30.5.3.4 Secondary Infections
The common secondary infections include bacteremia, pneumonia, and peritonitis. The symptoms are usually atypical, with irregular fever and a mild increase of peripheral WBC count. Spontaneous peritonitis is more common, and only half of the patients experience abdominal tenderness and rebound tenderness. Its positive rate is low by bacterial culture of ascitic fluid.
30.5.3.5 Other Complications
Other complications include electrolyte disorders and acid–base balance disorders, acute respiratory distress syndrome, hypoglycemia, cardiovascular and hemodynamic abnormalities, encephaledema, encephalitis, and multiple organ failure.
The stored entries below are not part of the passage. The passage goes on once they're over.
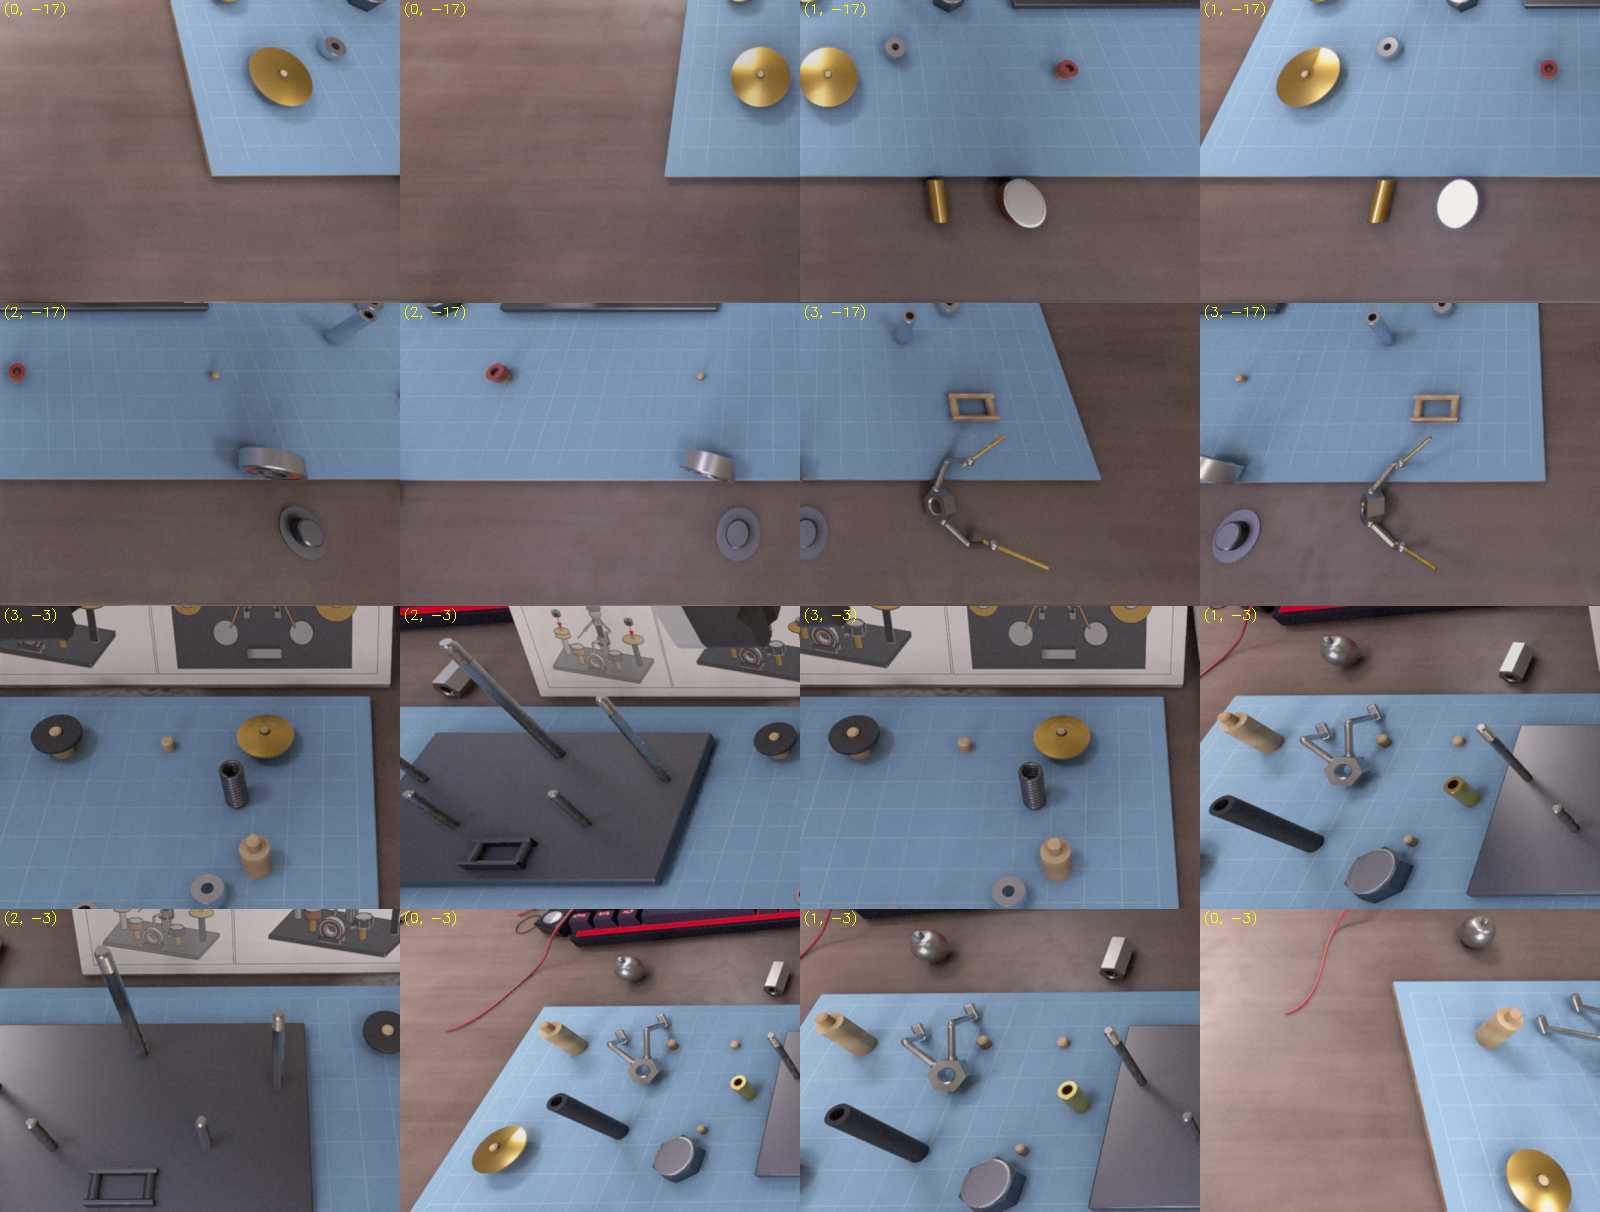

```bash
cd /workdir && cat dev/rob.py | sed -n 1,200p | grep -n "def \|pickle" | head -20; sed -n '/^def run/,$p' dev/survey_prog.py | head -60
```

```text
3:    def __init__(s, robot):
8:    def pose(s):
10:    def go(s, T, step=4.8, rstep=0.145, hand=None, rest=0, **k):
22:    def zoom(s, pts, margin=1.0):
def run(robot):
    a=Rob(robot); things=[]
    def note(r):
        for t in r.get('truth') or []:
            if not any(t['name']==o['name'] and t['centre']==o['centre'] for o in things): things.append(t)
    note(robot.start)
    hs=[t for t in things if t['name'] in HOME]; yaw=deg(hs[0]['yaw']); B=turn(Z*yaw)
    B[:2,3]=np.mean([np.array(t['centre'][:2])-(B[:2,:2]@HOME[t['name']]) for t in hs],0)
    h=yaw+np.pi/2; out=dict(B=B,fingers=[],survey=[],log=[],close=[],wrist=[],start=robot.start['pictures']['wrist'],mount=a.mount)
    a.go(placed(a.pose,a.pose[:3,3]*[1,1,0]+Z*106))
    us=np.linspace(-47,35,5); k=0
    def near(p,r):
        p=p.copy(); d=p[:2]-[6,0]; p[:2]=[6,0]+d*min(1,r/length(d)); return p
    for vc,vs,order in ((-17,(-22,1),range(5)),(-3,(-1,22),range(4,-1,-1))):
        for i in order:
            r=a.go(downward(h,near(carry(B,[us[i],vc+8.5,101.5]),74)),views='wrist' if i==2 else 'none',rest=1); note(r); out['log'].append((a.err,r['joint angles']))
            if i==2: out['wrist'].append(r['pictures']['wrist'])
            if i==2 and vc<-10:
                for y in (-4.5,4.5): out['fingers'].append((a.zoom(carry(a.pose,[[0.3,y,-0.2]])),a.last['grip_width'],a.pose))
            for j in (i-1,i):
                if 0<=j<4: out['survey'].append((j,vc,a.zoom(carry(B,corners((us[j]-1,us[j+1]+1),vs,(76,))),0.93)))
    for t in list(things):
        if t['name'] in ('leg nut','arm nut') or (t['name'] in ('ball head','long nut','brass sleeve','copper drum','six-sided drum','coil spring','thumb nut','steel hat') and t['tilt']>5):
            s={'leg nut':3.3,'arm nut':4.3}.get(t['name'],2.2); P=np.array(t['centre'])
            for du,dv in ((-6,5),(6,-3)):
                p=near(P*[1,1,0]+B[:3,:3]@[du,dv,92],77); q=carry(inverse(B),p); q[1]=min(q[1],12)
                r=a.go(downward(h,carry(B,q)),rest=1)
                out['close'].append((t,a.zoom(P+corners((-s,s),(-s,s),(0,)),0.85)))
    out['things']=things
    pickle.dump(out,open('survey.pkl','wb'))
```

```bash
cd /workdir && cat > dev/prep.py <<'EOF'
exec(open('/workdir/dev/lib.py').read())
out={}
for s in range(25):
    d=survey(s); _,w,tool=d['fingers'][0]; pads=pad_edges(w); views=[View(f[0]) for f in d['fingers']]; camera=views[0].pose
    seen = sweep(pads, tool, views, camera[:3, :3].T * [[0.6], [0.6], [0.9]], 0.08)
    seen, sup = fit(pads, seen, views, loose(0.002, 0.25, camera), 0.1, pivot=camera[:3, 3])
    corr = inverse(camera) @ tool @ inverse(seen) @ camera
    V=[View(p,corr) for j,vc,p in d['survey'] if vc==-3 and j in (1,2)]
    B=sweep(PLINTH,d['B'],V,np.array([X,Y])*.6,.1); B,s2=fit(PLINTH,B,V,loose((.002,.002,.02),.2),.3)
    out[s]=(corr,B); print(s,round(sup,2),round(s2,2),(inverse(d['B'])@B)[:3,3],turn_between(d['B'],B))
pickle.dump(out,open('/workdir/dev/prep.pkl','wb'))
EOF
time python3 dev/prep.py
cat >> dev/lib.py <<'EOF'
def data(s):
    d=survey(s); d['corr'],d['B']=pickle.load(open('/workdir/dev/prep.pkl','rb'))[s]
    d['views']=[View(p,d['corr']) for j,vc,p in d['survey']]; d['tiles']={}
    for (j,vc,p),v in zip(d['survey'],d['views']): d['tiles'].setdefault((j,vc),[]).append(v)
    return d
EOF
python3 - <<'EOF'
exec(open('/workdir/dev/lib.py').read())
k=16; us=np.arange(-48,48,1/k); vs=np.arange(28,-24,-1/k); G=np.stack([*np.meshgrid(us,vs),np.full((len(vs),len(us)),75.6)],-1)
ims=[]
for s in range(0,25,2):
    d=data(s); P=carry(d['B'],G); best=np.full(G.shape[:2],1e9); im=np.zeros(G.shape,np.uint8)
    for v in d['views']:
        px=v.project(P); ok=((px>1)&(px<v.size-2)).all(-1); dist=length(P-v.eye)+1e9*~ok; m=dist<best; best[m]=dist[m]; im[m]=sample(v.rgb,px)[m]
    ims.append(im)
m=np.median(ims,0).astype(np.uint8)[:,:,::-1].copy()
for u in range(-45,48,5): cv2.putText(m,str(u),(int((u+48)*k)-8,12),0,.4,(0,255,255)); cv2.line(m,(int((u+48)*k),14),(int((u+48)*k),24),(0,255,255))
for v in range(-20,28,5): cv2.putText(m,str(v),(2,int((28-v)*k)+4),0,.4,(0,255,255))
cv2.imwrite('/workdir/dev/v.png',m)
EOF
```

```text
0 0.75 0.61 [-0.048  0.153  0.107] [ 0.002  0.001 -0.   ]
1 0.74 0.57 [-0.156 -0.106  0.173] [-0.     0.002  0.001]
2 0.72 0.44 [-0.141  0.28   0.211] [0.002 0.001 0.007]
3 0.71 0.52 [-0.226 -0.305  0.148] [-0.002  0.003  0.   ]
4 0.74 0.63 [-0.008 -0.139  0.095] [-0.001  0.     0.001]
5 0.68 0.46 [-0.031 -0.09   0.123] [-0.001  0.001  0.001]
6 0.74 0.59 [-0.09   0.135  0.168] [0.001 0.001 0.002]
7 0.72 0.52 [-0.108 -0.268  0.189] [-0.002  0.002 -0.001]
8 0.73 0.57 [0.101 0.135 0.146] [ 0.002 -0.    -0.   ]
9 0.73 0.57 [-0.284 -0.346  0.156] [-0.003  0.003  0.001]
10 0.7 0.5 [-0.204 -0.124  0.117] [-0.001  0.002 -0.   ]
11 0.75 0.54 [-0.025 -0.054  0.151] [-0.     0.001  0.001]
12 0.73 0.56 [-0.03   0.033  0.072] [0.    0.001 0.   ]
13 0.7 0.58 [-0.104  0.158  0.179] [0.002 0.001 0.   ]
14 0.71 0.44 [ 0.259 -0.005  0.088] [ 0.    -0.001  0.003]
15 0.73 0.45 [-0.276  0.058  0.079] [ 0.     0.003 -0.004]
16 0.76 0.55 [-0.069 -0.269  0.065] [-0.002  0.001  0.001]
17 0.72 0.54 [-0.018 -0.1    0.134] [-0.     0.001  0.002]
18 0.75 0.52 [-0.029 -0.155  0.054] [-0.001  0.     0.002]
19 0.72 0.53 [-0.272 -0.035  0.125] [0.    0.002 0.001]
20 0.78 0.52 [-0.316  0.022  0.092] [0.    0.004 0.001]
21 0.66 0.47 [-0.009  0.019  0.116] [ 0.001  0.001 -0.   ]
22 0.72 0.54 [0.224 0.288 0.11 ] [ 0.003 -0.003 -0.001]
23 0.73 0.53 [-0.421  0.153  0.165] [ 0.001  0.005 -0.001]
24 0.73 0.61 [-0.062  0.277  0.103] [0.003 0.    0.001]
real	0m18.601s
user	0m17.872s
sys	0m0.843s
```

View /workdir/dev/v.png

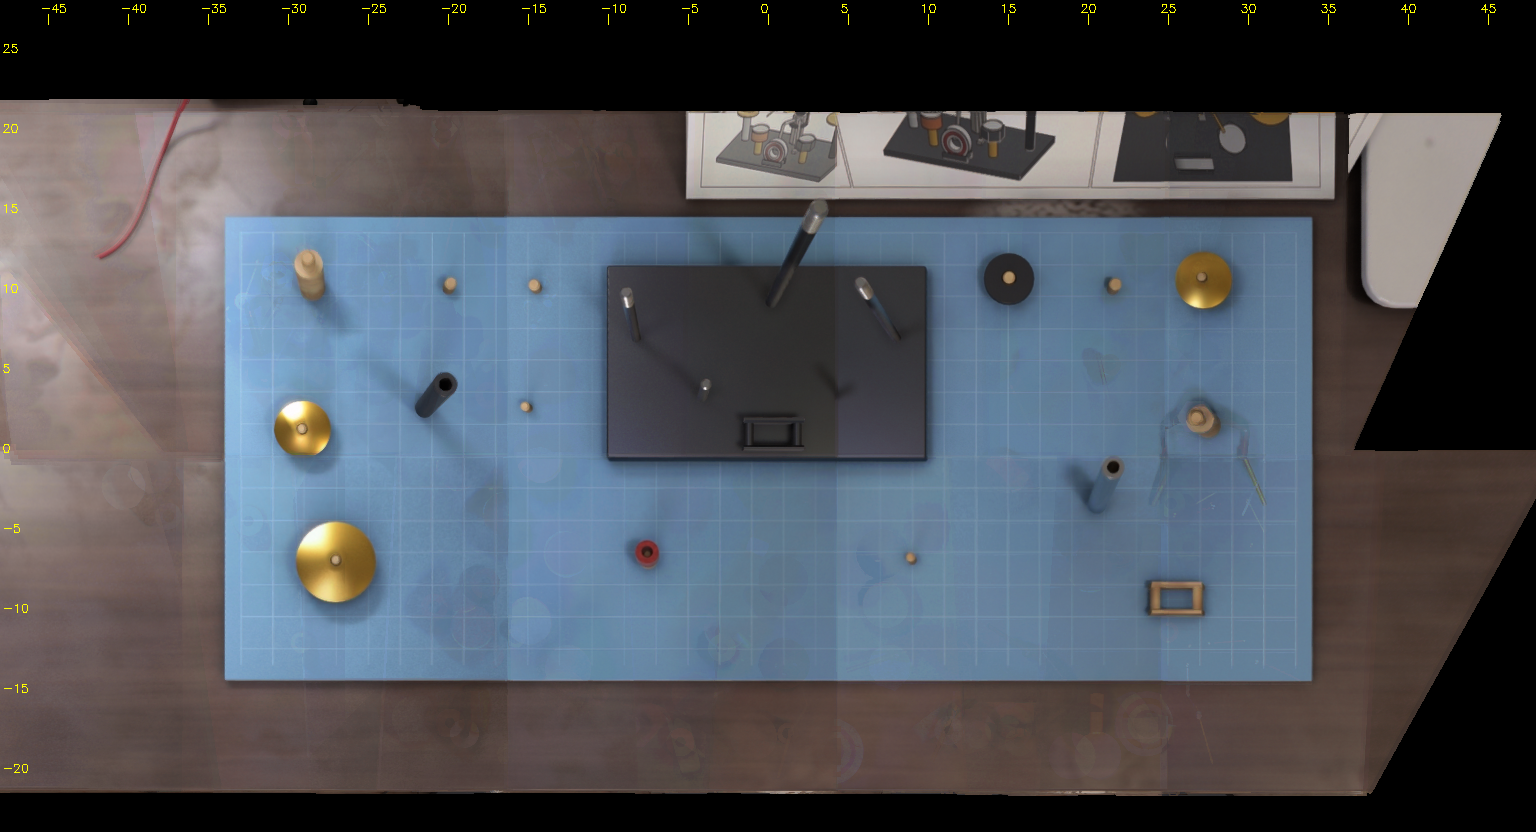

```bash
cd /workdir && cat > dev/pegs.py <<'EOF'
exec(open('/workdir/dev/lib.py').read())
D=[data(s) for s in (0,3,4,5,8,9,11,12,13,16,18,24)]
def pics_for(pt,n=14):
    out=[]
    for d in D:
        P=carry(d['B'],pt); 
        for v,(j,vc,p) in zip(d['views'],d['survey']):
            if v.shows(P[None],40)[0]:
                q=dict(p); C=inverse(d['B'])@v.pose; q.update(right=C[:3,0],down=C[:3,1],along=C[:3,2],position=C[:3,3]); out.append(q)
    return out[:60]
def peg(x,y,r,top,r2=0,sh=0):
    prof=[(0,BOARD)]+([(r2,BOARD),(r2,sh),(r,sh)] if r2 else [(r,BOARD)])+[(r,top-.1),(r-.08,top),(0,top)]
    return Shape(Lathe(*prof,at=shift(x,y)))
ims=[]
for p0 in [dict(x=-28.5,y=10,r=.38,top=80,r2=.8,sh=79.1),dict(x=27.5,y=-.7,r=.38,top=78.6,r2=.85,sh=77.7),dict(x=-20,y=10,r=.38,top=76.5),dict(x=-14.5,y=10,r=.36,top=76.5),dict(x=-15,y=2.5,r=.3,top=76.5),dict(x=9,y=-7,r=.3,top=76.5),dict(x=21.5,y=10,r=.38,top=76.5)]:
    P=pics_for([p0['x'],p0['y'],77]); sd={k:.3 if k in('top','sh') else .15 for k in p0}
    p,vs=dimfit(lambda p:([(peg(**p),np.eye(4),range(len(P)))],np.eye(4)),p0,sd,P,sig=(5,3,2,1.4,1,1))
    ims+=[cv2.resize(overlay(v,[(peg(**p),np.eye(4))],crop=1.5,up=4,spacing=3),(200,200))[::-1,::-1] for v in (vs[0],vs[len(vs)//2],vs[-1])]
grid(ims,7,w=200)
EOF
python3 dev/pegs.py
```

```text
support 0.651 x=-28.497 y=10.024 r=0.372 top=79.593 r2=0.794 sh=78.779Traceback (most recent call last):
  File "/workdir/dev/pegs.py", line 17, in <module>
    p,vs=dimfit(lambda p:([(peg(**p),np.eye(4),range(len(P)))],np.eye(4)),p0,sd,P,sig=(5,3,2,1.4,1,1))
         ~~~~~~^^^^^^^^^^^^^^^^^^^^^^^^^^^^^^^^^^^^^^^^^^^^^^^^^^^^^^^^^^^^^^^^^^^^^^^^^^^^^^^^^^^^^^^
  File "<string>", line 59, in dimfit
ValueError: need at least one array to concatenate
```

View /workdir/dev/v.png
30.6 Diagnostic Examinations
30.6.1 Laboratory Tests
30.6.1.1 Liver Function Test
Determination of Serum Enzymes
Alanine Aminotransferase (ALT)
ALT is the most commonly used indicator showing the hepatocytic functions in clinical practice. The enzyme is the most abundantly contained in the cytoplasm of hepatocytes, which can be released out of the cells when the hepatocytes are damaged. In the cases with acute viral hepatitis, ALT significantly increases, which begins to decrease after occurrence of jaundice. In the cases of chronic viral hepatitis and cirrhosis, ALT can persistently or repeatedly increase. In patients with severe hepatitis, ALT may rapidly decrease with continuous increase of bilirubin, therefore showing up a phenomenon of biliary enzyme dissociation, indicating necrosis of hepatocytes in a large quantity.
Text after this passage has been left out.